The broadest measure of U.S labor costs rose modestly in the first quarter as wages continued to show weak growth despite solid employment gains.
The Labor Department reported Friday that the Employment Cost Index increased 0.6% after an unrevised 0.5% gain in the fourth quarter. From a year earlier, total compensation, which includes wages and benefits, increased 1.9%, a very slight deceleration from the 2% annual gain recorded in each of the prior three quarters.
The first-quarter gains were in line with economists’ expectations. “We continue to be on track for very slow progress,” BNP Paribas economist Laura Rosner told The Wall Street Journal.
Higher labor costs suggest a tightening labor market that could fuel higher inflation; lower costs suggest slack and economic weakness.

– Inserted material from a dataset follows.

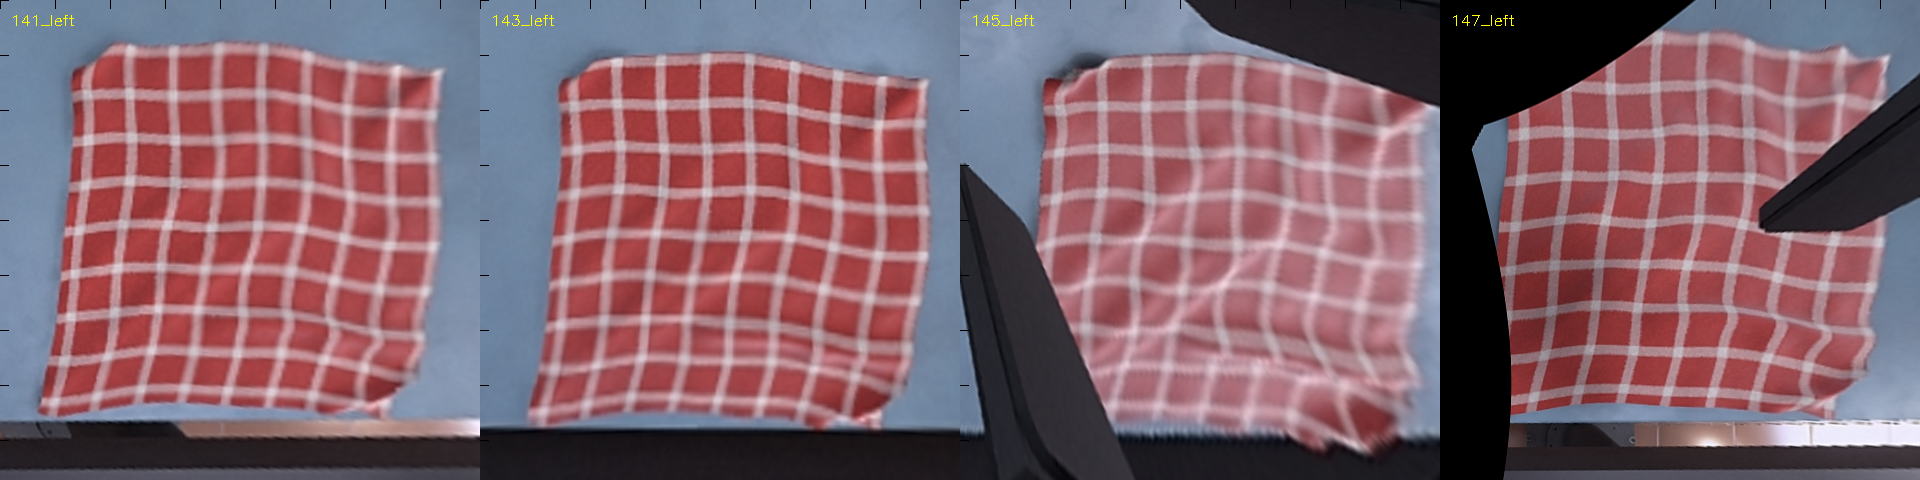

U.S. employers have created more than 200,000 jobs a month on average over the past four years, driving the unemployment rate down to 5% last month from above 8% in early 2012. But as the WSJ reports, some older workers and those displaced during the recession have returned to the workforce recently, making it difficult for existing workers to demand higher pay.
In addition, Rosner said, productivity growth in many service fields has been low, meaning even small wage gains can feel expensive for employers in those sectors.
For private-sector workers, wages and salaries grew 0.7% during the first quarter and rose 2% from a year earlier, while benefits advanced 0.4% on quarter and 1.2% on the year. The annual benefits increase was the smallest since the fourth quarter of 2009.
The labor costs data “could give the Federal Reserve more latitude to hold off on an interest rate hike until later this year,” Reuters said, noting that the first-quarter gain in total compensation is well below the 3% threshold that economists say is needed to bring inflation closer to the Fed’s 2% inflation target. viking bracelets
The Fed on Wednesday left its benchmark overnight interest rate unchanged and suggested it was in no hurry to tighten monetary policy further after hiking rates in December for the first time in nearly a decade.